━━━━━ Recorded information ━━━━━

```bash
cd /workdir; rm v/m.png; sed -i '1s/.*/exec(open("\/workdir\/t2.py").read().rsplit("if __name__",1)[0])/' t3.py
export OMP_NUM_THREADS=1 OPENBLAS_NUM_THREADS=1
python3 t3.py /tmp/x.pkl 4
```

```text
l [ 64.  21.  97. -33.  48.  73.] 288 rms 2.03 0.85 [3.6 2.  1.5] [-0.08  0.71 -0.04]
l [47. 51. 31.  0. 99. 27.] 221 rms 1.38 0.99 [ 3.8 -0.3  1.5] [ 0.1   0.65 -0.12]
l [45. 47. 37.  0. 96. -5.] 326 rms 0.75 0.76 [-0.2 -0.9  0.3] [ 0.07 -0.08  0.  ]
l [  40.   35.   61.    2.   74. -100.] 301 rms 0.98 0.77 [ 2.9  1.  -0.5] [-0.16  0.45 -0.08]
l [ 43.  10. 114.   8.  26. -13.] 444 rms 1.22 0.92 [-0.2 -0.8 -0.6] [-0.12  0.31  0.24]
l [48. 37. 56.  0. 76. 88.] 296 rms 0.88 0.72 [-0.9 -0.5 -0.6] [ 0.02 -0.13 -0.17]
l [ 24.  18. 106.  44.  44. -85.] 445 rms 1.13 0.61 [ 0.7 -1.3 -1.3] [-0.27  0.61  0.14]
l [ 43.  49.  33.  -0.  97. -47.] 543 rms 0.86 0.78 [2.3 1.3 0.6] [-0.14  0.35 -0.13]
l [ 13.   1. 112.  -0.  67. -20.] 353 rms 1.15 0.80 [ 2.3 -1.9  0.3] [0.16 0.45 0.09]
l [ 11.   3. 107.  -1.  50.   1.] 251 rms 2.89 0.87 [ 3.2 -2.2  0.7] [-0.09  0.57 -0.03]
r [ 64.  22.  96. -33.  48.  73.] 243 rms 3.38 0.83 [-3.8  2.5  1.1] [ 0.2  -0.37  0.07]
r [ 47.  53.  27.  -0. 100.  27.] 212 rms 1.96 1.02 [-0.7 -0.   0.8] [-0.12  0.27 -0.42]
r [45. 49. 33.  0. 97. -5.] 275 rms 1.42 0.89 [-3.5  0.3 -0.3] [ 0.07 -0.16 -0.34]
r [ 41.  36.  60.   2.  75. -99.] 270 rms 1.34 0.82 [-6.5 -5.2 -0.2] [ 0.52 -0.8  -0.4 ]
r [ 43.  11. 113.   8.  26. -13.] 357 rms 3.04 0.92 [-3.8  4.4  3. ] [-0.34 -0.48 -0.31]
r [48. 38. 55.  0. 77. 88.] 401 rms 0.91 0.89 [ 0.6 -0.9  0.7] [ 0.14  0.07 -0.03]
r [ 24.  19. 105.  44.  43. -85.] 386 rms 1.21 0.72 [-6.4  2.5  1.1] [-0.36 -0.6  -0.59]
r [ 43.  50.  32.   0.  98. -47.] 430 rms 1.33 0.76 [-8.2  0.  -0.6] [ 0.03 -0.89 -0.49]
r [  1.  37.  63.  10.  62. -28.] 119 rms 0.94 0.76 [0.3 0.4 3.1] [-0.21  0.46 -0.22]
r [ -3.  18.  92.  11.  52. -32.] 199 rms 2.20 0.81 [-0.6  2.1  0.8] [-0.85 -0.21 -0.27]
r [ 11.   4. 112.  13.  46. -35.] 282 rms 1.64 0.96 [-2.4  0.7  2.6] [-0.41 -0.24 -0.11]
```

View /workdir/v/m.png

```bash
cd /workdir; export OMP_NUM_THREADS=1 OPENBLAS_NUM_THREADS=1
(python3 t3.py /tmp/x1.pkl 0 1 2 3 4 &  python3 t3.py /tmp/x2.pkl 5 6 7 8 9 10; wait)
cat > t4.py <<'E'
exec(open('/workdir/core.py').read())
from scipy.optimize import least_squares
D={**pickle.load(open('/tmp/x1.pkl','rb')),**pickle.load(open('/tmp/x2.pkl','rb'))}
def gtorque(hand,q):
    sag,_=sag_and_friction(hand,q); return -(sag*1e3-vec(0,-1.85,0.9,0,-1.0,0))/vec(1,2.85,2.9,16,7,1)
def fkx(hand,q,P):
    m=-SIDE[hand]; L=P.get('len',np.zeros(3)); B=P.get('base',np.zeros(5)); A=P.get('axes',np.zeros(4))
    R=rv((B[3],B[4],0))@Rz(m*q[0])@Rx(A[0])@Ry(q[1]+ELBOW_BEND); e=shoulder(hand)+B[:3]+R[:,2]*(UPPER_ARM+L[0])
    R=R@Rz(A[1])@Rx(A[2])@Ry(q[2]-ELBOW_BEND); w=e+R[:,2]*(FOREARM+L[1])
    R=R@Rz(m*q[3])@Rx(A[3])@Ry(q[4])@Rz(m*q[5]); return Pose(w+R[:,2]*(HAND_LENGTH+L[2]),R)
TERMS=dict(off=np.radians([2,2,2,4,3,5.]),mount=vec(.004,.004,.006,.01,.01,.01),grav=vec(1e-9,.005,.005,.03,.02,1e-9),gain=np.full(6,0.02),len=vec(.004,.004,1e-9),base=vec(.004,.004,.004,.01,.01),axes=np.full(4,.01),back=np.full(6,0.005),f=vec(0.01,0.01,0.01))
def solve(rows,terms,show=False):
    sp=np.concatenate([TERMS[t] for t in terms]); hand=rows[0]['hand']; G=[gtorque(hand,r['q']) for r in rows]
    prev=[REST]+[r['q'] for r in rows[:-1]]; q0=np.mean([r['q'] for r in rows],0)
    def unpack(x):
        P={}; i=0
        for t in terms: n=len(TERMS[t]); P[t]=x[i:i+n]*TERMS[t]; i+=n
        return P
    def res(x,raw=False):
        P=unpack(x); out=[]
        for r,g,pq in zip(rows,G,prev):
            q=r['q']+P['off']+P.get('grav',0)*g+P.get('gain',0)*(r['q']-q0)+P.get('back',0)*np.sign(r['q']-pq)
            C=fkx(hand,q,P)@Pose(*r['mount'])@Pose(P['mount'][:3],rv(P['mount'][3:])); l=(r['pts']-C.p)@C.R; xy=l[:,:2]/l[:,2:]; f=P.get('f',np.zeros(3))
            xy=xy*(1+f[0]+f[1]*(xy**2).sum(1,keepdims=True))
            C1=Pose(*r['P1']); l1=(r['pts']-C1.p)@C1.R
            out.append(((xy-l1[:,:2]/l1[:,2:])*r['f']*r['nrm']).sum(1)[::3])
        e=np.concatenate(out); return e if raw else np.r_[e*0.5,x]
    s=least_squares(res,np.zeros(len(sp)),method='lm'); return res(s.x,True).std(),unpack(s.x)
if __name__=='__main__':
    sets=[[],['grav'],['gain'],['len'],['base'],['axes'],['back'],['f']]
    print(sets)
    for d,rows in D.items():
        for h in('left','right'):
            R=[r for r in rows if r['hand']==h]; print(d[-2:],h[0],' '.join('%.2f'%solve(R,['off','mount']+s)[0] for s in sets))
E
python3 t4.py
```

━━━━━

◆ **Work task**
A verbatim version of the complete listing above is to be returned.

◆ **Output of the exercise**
```bash
cd /workdir; rm v/m.png; sed -i '1s/.*/exec(open("\/workdir\/t2.py").read().rsplit("if __name__",1)[0])/' t3.py
export OMP_NUM_THREADS=1 OPENBLAS_NUM_THREADS=1
python3 t3.py /tmp/x.pkl 4
```

```text
l [ 64.  21.  97. -33.  48.  73.] 288 rms 2.03 0.85 [3.6 2.  1.5] [-0.08  0.71 -0.04]
l [47. 51. 31.  0. 99. 27.] 221 rms 1.38 0.99 [ 3.8 -0.3  1.5] [ 0.1   0.65 -0.12]
l [45. 47. 37.  0. 96. -5.] 326 rms 0.75 0.76 [-0.2 -0.9  0.3] [ 0.07 -0.08  0.  ]
l [  40.   35.   61.    2.   74. -100.] 301 rms 0.98 0.77 [ 2.9  1.  -0.5] [-0.16  0.45 -0.08]
l [ 43.  10. 114.   8.  26. -13.] 444 rms 1.22 0.92 [-0.2 -0.8 -0.6] [-0.12  0.31  0.24]
l [48. 37. 56.  0. 76. 88.] 296 rms 0.88 0.72 [-0.9 -0.5 -0.6] [ 0.02 -0.13 -0.17]
l [ 24.  18. 106.  44.  44. -85.] 445 rms 1.13 0.61 [ 0.7 -1.3 -1.3] [-0.27  0.61  0.14]
l [ 43.  49.  33.  -0.  97. -47.] 543 rms 0.86 0.78 [2.3 1.3 0.6] [-0.14  0.35 -0.13]
l [ 13.   1. 112.  -0.  67. -20.] 353 rms 1.15 0.80 [ 2.3 -1.9  0.3] [0.16 0.45 0.09]
l [ 11.   3. 107.  -1.  50.   1.] 251 rms 2.89 0.87 [ 3.2 -2.2  0.7] [-0.09  0.57 -0.03]
r [ 64.  22.  96. -33.  48.  73.] 243 rms 3.38 0.83 [-3.8  2.5  1.1] [ 0.2  -0.37  0.07]
r [ 47.  53.  27.  -0. 100.  27.] 212 rms 1.96 1.02 [-0.7 -0.   0.8] [-0.12  0.27 -0.42]
r [45. 49. 33.  0. 97. -5.] 275 rms 1.42 0.89 [-3.5  0.3 -0.3] [ 0.07 -0.16 -0.34]
r [ 41.  36.  60.   2.  75. -99.] 270 rms 1.34 0.82 [-6.5 -5.2 -0.2] [ 0.52 -0.8  -0.4 ]
r [ 43.  11. 113.   8.  26. -13.] 357 rms 3.04 0.92 [-3.8  4.4  3. ] [-0.34 -0.48 -0.31]
r [48. 38. 55.  0. 77. 88.] 401 rms 0.91 0.89 [ 0.6 -0.9  0.7] [ 0.14  0.07 -0.03]
r [ 24.  19. 105.  44.  43. -85.] 386 rms 1.21 0.72 [-6.4  2.5  1.1] [-0.36 -0.6  -0.59]
r [ 43.  50.  32.   0.  98. -47.] 430 rms 1.33 0.76 [-8.2  0.  -0.6] [ 0.03 -0.89 -0.49]
r [  1.  37.  63.  10.  62. -28.] 119 rms 0.94 0.76 [0.3 0.4 3.1] [-0.21  0.46 -0.22]
r [ -3.  18.  92.  11.  52. -32.] 199 rms 2.20 0.81 [-0.6  2.1  0.8] [-0.85 -0.21 -0.27]
r [ 11.   4. 112.  13.  46. -35.] 282 rms 1.64 0.96 [-2.4  0.7  2.6] [-0.41 -0.24 -0.11]
```

View /workdir/v/m.png

```bash
cd /workdir; export OMP_NUM_THREADS=1 OPENBLAS_NUM_THREADS=1
(python3 t3.py /tmp/x1.pkl 0 1 2 3 4 &  python3 t3.py /tmp/x2.pkl 5 6 7 8 9 10; wait)
cat > t4.py <<'E'
exec(open('/workdir/core.py').read())
from scipy.optimize import least_squares
D={**pickle.load(open('/tmp/x1.pkl','rb')),**pickle.load(open('/tmp/x2.pkl','rb'))}
def gtorque(hand,q):
    sag,_=sag_and_friction(hand,q); return -(sag*1e3-vec(0,-1.85,0.9,0,-1.0,0))/vec(1,2.85,2.9,16,7,1)
def fkx(hand,q,P):
    m=-SIDE[hand]; L=P.get('len',np.zeros(3)); B=P.get('base',np.zeros(5)); A=P.get('axes',np.zeros(4))
    R=rv((B[3],B[4],0))@Rz(m*q[0])@Rx(A[0])@Ry(q[1]+ELBOW_BEND); e=shoulder(hand)+B[:3]+R[:,2]*(UPPER_ARM+L[0])
    R=R@Rz(A[1])@Rx(A[2])@Ry(q[2]-ELBOW_BEND); w=e+R[:,2]*(FOREARM+L[1])
    R=R@Rz(m*q[3])@Rx(A[3])@Ry(q[4])@Rz(m*q[5]); return Pose(w+R[:,2]*(HAND_LENGTH+L[2]),R)
TERMS=dict(off=np.radians([2,2,2,4,3,5.]),mount=vec(.004,.004,.006,.01,.01,.01),grav=vec(1e-9,.005,.005,.03,.02,1e-9),gain=np.full(6,0.02),len=vec(.004,.004,1e-9),base=vec(.004,.004,.004,.01,.01),axes=np.full(4,.01),back=np.full(6,0.005),f=vec(0.01,0.01,0.01))
def solve(rows,terms,show=False):
    sp=np.concatenate([TERMS[t] for t in terms]); hand=rows[0]['hand']; G=[gtorque(hand,r['q']) for r in rows]
    prev=[REST]+[r['q'] for r in rows[:-1]]; q0=np.mean([r['q'] for r in rows],0)
    def unpack(x):
        P={}; i=0
        for t in terms: n=len(TERMS[t]); P[t]=x[i:i+n]*TERMS[t]; i+=n
        return P
    def res(x,raw=False):
        P=unpack(x); out=[]
        for r,g,pq in zip(rows,G,prev):
            q=r['q']+P['off']+P.get('grav',0)*g+P.get('gain',0)*(r['q']-q0)+P.get('back',0)*np.sign(r['q']-pq)
            C=fkx(hand,q,P)@Pose(*r['mount'])@Pose(P['mount'][:3],rv(P['mount'][3:])); l=(r['pts']-C.p)@C.R; xy=l[:,:2]/l[:,2:]; f=P.get('f',np.zeros(3))
            xy=xy*(1+f[0]+f[1]*(xy**2).sum(1,keepdims=True))
            C1=Pose(*r['P1']); l1=(r['pts']-C1.p)@C1.R
            out.append(((xy-l1[:,:2]/l1[:,2:])*r['f']*r['nrm']).sum(1)[::3])
        e=np.concatenate(out); return e if raw else np.r_[e*0.5,x]
    s=least_squares(res,np.zeros(len(sp)),method='lm'); return res(s.x,True).std(),unpack(s.x)
if __name__=='__main__':
    sets=[[],['grav'],['gain'],['len'],['base'],['axes'],['back'],['f']]
    print(sets)
    for d,rows in D.items():
        for h in('left','right'):
            R=[r for r in rows if r['hand']==h]; print(d[-2:],h[0],' '.join('%.2f'%solve(R,['off','mount']+s)[0] for s in sets))
E
python3 t4.py
```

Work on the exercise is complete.